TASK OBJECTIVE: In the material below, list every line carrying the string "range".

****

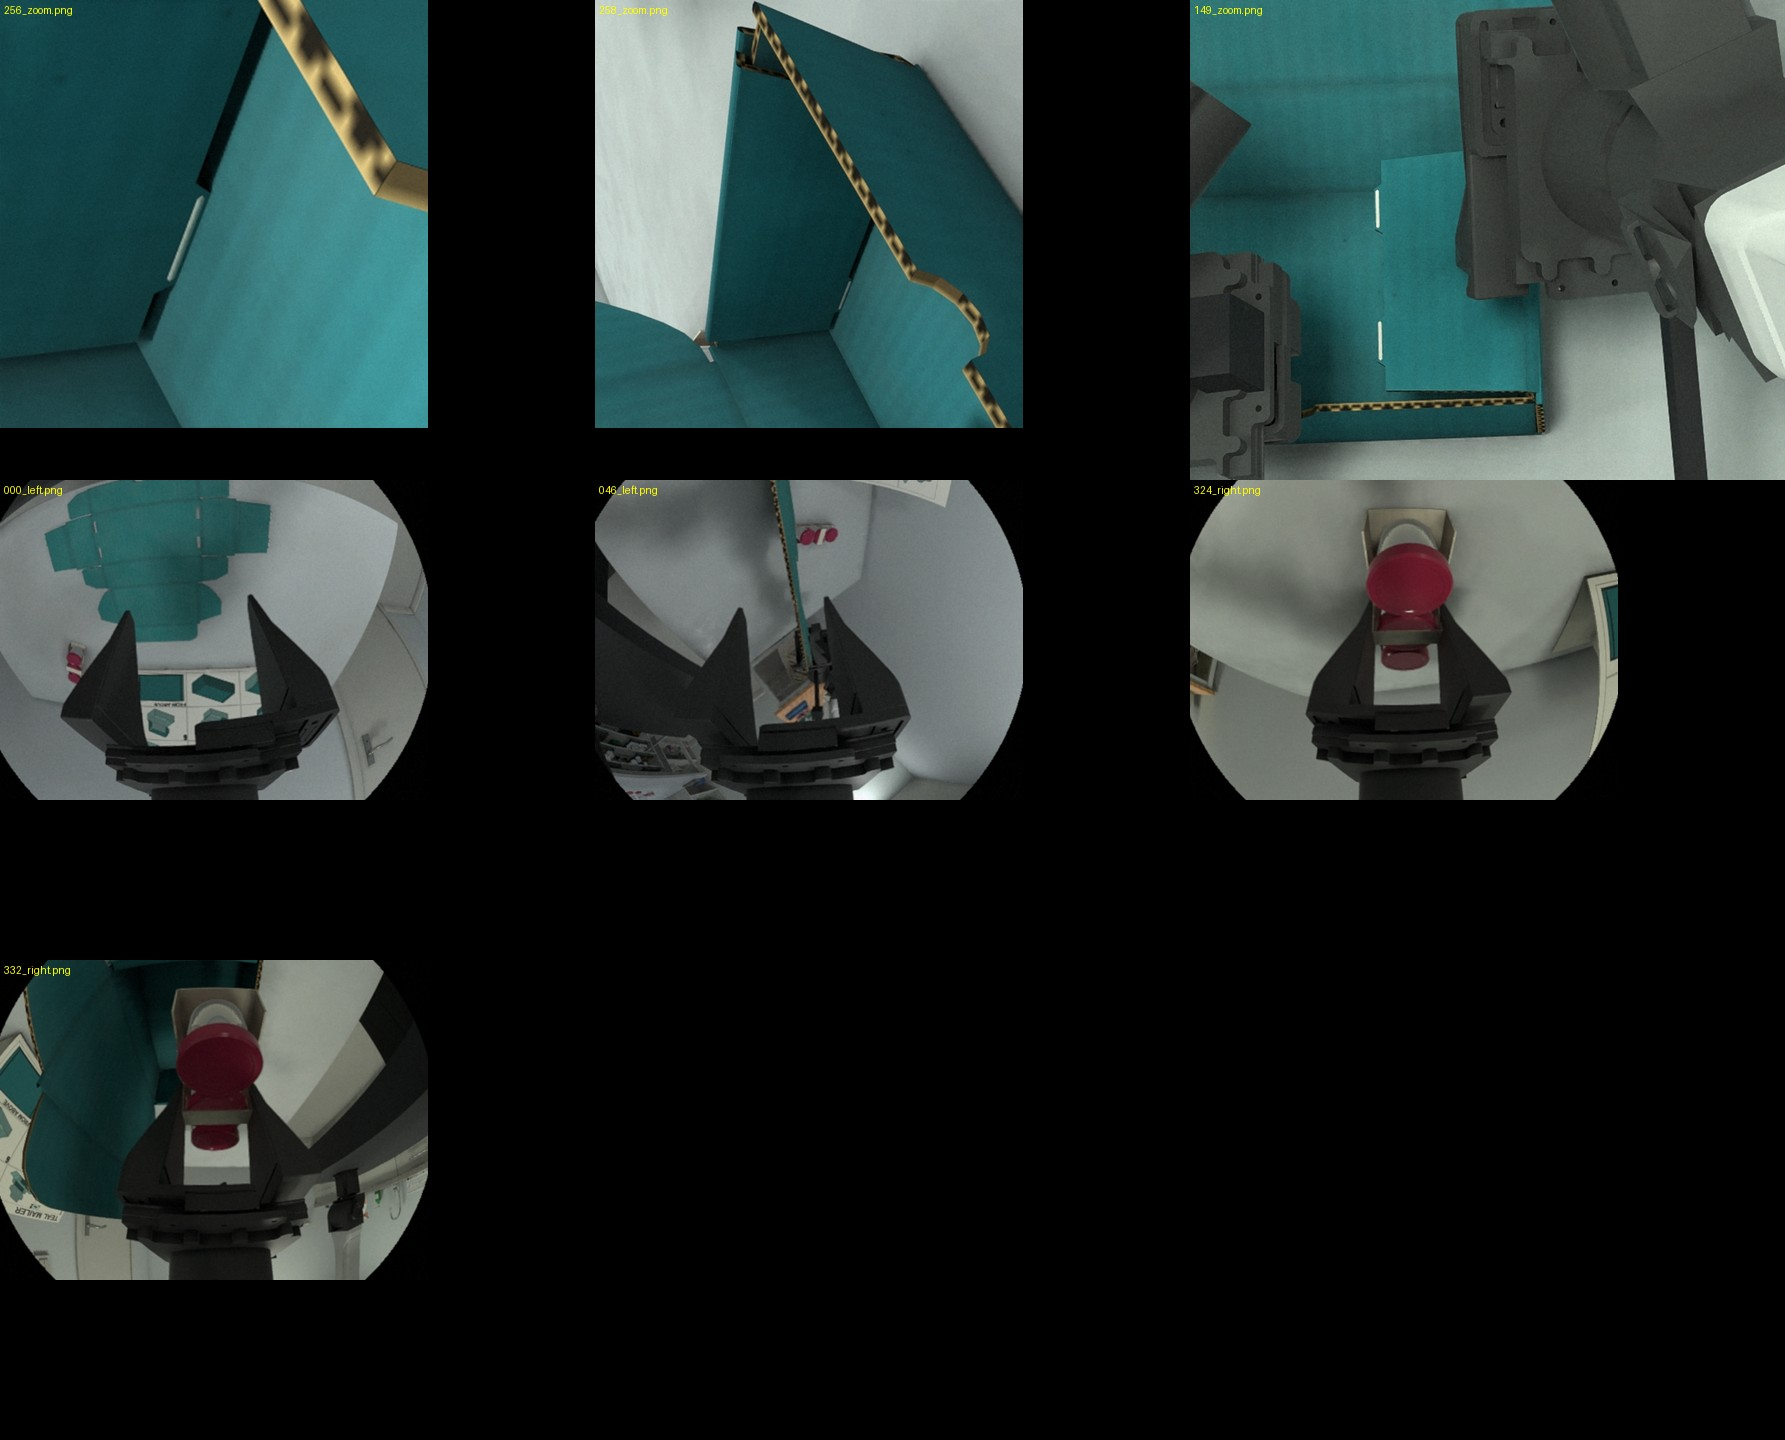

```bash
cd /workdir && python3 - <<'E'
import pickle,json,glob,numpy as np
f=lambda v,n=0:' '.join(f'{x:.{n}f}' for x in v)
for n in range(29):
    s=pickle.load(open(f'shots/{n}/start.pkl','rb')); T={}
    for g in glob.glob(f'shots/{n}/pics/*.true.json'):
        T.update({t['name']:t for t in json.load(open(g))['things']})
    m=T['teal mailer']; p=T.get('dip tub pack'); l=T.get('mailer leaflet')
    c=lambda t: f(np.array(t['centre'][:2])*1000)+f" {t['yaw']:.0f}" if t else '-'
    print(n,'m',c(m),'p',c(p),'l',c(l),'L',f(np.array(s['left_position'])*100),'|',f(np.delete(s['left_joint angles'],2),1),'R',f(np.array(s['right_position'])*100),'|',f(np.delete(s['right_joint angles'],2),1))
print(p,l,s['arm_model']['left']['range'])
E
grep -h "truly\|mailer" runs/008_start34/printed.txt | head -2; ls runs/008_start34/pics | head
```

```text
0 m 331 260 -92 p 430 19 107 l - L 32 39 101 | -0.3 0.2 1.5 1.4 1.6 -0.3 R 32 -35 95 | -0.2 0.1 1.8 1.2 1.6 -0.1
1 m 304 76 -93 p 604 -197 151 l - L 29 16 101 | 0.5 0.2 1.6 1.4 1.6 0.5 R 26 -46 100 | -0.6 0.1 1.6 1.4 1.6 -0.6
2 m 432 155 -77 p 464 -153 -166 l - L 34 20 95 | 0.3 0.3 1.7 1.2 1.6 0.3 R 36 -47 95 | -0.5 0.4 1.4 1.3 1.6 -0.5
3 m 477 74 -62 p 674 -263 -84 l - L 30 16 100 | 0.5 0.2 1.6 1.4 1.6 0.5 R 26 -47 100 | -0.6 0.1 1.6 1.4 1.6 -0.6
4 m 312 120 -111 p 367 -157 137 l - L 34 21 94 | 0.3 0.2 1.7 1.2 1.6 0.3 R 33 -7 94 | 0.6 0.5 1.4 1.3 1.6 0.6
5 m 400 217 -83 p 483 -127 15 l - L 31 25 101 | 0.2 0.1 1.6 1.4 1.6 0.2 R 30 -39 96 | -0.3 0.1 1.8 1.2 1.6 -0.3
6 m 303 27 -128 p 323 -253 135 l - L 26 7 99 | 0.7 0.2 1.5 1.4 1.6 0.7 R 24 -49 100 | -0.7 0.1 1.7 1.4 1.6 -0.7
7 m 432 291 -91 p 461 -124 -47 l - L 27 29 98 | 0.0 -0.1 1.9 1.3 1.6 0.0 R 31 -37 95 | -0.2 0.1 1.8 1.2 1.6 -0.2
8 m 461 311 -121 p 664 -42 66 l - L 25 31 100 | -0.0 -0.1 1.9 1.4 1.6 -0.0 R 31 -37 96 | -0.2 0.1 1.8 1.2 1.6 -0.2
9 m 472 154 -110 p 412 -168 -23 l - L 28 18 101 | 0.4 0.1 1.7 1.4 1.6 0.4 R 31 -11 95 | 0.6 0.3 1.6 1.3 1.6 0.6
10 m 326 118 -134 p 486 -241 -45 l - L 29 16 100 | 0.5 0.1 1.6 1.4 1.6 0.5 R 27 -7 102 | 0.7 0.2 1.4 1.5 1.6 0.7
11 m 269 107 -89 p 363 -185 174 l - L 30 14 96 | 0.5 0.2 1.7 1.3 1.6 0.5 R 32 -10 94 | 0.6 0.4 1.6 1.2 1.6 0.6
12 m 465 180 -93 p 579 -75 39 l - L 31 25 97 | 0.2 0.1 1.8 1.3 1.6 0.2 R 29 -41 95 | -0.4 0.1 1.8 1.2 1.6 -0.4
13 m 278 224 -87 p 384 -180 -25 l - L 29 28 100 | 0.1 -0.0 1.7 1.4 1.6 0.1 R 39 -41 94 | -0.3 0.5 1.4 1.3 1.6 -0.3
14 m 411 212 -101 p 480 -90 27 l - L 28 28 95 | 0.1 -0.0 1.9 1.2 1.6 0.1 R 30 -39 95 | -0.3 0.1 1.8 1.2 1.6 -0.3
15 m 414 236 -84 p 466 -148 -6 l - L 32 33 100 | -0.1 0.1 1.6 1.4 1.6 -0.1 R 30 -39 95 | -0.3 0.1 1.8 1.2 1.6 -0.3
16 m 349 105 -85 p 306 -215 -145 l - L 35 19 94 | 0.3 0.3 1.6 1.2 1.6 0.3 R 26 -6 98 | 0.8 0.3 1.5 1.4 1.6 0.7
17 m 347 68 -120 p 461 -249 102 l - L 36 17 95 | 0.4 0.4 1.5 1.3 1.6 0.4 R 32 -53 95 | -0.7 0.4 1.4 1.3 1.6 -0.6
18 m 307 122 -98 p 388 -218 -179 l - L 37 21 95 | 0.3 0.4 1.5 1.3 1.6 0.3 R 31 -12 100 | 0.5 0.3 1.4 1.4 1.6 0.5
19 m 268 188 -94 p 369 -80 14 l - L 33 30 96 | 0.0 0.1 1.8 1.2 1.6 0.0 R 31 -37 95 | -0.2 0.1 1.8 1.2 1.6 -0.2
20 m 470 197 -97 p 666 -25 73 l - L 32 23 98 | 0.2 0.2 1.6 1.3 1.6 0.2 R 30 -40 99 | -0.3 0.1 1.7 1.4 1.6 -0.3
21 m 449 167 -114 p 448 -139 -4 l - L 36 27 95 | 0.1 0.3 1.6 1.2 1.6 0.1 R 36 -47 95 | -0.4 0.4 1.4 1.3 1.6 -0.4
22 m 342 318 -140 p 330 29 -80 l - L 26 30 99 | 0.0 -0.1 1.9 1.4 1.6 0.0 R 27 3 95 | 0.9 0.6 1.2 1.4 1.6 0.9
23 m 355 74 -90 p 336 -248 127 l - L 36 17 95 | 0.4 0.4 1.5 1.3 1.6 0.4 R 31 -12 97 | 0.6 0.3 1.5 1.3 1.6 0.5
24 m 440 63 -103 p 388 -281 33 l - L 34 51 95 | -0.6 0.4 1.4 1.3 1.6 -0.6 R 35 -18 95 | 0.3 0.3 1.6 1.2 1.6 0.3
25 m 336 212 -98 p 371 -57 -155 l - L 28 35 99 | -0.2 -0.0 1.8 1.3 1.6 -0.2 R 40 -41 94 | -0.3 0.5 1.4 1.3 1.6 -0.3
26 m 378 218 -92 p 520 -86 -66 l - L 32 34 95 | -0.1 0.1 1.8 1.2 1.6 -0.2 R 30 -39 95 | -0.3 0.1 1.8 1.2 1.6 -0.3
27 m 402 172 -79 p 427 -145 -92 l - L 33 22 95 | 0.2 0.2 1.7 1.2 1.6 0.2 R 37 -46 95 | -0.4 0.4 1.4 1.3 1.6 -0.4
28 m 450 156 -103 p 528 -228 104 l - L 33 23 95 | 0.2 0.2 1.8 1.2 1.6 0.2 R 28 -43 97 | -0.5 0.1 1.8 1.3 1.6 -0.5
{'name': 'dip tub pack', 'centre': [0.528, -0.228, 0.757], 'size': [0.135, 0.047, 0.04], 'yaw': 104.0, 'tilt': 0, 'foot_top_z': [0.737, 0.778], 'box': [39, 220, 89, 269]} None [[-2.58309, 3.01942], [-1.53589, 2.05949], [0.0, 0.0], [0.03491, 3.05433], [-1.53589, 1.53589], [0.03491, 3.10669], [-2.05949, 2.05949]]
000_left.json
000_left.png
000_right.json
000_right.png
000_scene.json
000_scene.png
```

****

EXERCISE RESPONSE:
for n in range(29):
print(p,l,s['arm_model']['left']['range'])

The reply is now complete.